I had been doing a lot of work with dreams, and I noticed that at Dada’s house I was going into all sorts of transcendental states. I would wake up thinking I didn’t have a body — that sort of thing. People kept coming over from the Mela ground, and because I was so young they would say, ‘Oh, you have come to India at such a young age. You have come alone. This is the Grace of Maharaj. You must have good tendencies from your previous births.’

I was not enjoying myself in India; it was just too heavy. There was a room in Dada’s house that Maharaj used to stay in. When I say Maharaj, I mean Neem Karoli Baba. In the room there was his bed and a big picture of him. One evening I sat in front of his picture and said, ‘People are telling me that it is all your will that I am here, so tell me what the hell is going on.’ I was intense with him and nothing happened. I thought, ‘All right, so much for that.’

The next day I went to the Kumba Mela and I was looking for his camp. I was wandering around, not speaking Hindi, and people were being very nice, but as they could not communicate with me, it was getting frustrating. I met a group of Westerners and we said to one another at the same time, ‘Do you know where the Neem Karoli Baba camp is?’ Then it felt like some wind picked us up and blew us into the camp.

A few people were there. They smiled and greeted us. They pointed us to a tent. I went into the tent and prostrated. There was a puja (ceremonial worship) that had been set up for Maharaj, who had left his body, and I got the answer to why I was there. I felt an incredible feeling of love coming from my heart and firing my whole being.

Siddhi Ma, who has become a well-known Saint in recent years, was also staying at the camp. I had a letter of introduction for her, and she took me under her wing. I stayed at the camp for two weeks, and then went to Nepal for trekking. I thought that there was something very special about India and I wanted to return.

I came back to India, thinking it would be just for a few weeks, but I ended up spending four to five months in Neem Karoli Baba’s ashrams. After a few months I never wanted to leave. In the West it was not cool to love God, and I was discovering that loving God is what my heart really wanted to do. I was reading books about Ramakrishna, and I was staying near Siddhi Ma. Everything was opening up in an incredible way. Neem Karoli Baba started to come into my dreams every night for about three years after that.

Six months later I was back in America, and America was hell. The defence mechanisms I’d built up over the years had been removed in India, so being back in America was harsh. I kept thinking, ‘This is just culture shock, so I will get over it.’
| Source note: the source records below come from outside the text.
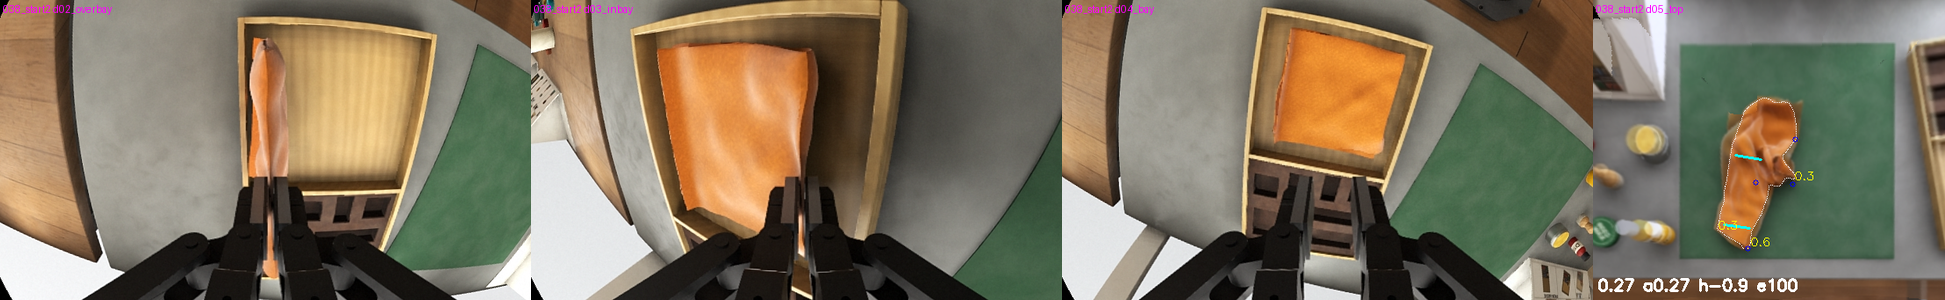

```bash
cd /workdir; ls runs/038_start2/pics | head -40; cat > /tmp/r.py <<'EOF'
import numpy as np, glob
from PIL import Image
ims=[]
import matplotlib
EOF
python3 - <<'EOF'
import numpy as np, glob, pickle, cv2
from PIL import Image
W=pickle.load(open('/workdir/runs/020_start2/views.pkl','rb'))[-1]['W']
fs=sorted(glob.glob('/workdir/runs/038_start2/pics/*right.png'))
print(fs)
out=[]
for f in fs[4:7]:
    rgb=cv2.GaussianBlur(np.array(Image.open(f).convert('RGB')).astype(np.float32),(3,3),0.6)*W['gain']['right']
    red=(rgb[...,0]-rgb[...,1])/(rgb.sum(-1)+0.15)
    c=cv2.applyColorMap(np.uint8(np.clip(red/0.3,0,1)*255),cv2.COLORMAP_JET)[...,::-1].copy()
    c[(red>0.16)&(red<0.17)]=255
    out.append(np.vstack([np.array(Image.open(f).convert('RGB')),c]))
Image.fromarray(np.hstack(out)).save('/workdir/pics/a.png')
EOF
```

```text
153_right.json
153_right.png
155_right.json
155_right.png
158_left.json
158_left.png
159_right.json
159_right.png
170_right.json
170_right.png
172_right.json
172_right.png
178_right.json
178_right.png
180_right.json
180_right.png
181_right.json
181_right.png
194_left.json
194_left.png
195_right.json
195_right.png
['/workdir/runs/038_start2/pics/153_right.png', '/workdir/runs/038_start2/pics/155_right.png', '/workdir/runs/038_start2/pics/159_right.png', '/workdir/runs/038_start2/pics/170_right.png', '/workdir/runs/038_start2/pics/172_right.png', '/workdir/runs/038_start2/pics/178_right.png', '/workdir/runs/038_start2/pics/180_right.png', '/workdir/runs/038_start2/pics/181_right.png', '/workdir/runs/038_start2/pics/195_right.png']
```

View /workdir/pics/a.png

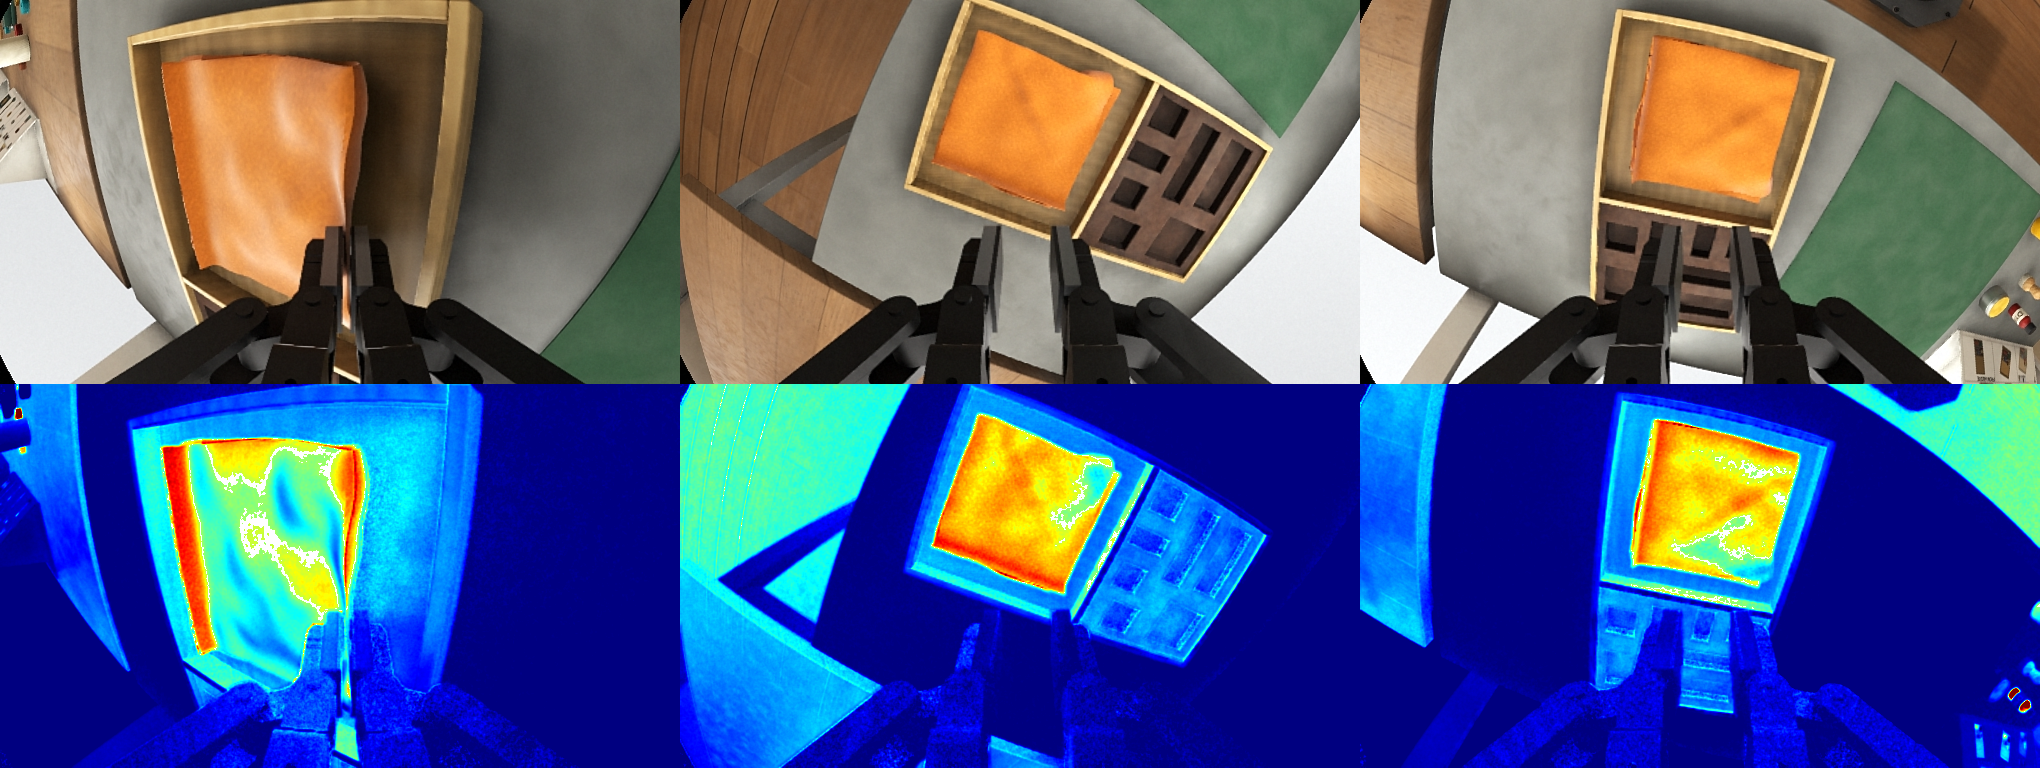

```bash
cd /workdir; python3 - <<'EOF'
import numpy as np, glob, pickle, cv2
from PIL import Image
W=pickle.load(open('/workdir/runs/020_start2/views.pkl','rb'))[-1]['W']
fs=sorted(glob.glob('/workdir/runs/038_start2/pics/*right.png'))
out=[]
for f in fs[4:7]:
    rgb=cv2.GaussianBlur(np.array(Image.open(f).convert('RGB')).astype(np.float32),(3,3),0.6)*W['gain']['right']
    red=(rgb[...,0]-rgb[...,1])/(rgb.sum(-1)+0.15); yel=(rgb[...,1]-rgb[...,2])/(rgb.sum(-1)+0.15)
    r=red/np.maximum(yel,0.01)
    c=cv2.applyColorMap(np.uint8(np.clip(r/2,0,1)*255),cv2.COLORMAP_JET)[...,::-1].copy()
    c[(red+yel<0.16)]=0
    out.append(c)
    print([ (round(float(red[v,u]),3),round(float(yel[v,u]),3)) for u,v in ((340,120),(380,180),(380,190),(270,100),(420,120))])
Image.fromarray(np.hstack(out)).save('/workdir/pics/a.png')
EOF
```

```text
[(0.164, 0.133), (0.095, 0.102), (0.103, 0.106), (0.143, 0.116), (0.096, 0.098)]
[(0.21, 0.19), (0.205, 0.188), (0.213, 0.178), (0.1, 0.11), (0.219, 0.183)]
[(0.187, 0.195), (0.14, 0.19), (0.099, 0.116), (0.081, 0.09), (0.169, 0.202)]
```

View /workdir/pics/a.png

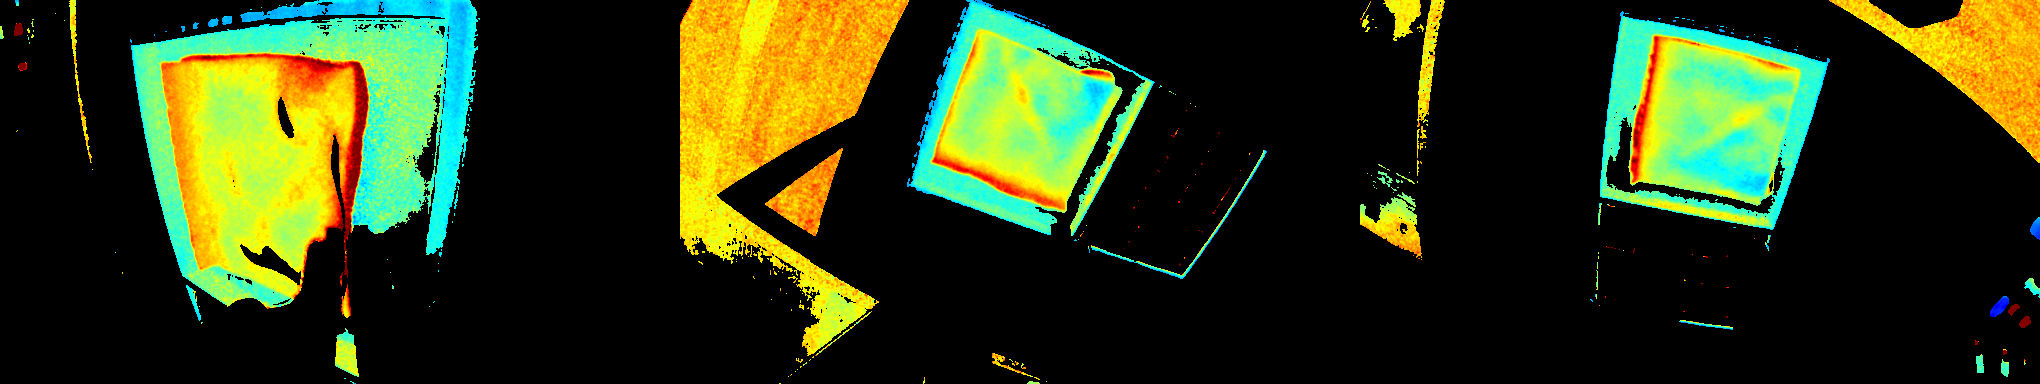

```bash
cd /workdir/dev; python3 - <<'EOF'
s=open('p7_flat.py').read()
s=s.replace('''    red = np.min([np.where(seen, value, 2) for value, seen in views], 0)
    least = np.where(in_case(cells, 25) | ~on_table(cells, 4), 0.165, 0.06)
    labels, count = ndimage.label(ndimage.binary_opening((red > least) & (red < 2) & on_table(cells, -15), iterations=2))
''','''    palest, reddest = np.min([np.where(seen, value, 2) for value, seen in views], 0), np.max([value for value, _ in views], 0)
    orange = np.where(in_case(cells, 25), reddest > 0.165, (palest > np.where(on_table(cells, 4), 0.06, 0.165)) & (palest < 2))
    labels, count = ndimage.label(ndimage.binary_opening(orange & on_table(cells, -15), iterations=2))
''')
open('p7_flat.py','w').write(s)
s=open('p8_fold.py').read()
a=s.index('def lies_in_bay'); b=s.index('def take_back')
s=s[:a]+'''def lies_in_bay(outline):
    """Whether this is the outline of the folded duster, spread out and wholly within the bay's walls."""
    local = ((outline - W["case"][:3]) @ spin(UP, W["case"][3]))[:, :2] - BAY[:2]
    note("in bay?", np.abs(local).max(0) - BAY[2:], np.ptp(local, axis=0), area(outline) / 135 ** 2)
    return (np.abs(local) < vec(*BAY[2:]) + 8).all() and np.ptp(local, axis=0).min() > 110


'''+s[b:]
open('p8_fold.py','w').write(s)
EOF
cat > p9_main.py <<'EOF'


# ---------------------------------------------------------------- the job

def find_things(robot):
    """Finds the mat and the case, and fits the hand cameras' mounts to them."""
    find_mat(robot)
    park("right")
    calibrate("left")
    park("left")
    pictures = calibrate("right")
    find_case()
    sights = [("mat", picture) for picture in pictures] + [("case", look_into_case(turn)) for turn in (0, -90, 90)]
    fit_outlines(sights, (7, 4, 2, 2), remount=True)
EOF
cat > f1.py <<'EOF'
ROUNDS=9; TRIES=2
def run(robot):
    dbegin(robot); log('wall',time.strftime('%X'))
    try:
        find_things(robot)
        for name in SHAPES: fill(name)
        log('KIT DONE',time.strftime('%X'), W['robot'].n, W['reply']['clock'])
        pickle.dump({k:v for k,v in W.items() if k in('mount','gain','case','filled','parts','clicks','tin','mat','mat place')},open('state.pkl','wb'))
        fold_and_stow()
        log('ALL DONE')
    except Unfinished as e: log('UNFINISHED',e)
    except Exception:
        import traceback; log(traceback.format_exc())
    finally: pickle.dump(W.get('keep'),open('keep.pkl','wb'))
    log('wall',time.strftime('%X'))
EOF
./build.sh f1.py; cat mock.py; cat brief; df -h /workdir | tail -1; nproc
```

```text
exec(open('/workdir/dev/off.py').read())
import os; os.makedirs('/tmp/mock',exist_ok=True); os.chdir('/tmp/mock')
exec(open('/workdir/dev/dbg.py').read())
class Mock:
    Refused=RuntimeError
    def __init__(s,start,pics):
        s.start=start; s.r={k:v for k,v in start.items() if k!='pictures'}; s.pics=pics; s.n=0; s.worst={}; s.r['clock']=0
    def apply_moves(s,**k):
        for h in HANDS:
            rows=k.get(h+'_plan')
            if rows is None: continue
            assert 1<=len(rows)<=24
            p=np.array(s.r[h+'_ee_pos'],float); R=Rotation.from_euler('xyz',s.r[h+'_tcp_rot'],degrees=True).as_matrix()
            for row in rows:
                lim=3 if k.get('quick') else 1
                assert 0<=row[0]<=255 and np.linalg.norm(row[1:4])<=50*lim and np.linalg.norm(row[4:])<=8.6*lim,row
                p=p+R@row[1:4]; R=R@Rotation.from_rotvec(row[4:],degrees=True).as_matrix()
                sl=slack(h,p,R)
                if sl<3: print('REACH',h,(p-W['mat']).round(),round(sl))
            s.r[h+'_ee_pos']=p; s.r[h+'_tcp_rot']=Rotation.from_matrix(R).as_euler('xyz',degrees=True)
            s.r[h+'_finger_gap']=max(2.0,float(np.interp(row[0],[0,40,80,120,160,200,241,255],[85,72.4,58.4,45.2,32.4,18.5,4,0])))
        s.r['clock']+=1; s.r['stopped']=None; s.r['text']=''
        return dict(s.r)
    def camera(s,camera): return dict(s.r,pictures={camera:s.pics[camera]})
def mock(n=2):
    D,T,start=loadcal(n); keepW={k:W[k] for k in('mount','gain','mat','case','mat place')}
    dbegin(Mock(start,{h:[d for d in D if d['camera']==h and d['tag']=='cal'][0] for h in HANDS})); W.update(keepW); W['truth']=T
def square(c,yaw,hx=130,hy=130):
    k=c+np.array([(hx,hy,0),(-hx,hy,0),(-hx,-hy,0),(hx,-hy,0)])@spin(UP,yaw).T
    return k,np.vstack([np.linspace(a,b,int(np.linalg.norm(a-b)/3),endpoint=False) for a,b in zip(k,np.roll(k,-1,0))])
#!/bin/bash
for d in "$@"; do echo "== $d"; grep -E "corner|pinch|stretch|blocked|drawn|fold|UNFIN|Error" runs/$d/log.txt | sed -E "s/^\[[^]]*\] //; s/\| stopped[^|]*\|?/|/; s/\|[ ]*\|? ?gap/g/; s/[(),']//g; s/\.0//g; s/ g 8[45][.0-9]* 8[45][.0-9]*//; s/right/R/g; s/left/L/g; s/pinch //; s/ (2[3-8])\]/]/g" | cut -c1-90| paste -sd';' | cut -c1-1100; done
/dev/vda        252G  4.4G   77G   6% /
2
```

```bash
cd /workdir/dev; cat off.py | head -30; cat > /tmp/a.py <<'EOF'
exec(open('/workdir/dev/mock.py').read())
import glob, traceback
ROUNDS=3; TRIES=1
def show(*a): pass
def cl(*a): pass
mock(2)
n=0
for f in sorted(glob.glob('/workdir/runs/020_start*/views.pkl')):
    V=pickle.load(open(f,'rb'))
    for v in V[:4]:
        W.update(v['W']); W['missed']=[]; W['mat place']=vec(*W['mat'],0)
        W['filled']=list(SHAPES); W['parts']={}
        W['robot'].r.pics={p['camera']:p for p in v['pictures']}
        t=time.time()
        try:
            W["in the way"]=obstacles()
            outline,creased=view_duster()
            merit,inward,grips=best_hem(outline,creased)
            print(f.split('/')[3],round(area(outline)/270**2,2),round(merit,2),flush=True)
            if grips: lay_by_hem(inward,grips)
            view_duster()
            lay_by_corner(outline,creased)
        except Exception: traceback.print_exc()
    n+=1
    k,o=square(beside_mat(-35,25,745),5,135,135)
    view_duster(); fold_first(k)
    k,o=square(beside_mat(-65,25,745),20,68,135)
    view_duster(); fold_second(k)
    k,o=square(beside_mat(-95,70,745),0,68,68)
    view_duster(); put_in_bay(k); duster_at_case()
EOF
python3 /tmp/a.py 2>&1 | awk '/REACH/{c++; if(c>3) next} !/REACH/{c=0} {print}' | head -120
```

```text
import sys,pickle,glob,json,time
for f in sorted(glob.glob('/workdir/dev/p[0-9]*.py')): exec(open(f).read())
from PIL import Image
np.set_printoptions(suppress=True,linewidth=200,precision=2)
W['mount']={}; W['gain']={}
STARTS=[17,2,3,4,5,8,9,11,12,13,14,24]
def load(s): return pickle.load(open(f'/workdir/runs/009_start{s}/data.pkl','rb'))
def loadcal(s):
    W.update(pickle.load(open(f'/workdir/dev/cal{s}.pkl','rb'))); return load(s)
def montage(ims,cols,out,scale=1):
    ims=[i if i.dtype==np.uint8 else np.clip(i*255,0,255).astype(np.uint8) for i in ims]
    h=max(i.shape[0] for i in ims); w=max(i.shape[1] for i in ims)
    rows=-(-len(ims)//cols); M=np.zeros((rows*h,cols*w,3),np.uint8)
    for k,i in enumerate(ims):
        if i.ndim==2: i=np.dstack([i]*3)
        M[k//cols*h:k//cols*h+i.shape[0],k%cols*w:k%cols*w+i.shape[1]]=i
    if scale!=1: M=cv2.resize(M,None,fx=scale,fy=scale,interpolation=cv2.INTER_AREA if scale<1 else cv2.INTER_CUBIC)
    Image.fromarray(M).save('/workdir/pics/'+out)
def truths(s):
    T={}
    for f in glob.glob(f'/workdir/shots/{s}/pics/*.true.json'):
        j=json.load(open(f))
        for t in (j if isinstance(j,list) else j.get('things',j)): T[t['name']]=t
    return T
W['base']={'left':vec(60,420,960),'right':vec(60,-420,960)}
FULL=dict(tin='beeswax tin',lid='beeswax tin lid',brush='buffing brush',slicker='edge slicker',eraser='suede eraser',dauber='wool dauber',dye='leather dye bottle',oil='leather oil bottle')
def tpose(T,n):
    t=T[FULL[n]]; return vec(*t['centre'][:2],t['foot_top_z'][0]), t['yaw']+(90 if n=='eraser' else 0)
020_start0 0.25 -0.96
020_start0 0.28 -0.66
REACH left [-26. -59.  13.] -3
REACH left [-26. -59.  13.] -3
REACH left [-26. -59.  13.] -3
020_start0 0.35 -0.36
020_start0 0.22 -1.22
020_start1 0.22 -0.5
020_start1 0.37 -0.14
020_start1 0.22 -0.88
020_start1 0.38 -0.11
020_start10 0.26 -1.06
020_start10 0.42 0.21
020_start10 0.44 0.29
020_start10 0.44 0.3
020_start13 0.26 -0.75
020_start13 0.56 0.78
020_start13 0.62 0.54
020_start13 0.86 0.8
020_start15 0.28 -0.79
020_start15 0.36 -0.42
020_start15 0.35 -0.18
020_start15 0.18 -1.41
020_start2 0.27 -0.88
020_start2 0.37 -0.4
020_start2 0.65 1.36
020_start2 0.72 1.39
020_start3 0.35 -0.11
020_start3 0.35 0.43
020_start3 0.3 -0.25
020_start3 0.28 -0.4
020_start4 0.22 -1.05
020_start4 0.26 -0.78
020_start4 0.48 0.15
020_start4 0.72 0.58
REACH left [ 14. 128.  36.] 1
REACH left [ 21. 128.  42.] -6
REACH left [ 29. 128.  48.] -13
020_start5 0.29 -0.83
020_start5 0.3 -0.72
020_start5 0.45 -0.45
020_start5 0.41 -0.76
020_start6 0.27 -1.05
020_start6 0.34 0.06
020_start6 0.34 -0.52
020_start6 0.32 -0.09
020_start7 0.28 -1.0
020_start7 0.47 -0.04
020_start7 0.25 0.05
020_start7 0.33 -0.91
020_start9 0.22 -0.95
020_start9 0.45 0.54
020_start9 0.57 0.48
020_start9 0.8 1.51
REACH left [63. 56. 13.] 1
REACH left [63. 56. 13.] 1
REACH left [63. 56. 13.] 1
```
I stayed six months but it just became worse and worse. I had gone back to university to finish my degree. I was getting up at five in the morning to do my puja and trying to be a good Brahmin bramachari (celibate student) boy. My roommates were partying until four a.m. and smoking. We used to get into horrible fights. I used to call them ‘stupid fucking Americans.’ One of them said to me, ‘If you hate America so much, go back to India.’ We were in the middle of a fight and I stopped and said, ‘You’re right.’ So I withdrew from school and went to Taiwan.

There I stayed with a Taiwanese family. The mother in the family had had a dream before she met me of Neem Karoli Baba in which he introduced her to me. When we met she said that I was supposed to stay with them.

How did you meet Papaji?

I was still in contact with Ram Dass, and he planned to come to India that October. This was now the spring of 1990 and he had heard of a man, Papaji. Ram Dass said that many of his friends were having strong experiences with this man and he suggested that if I went to India I should check him out. I found out Papaji’s address and wrote him a letter.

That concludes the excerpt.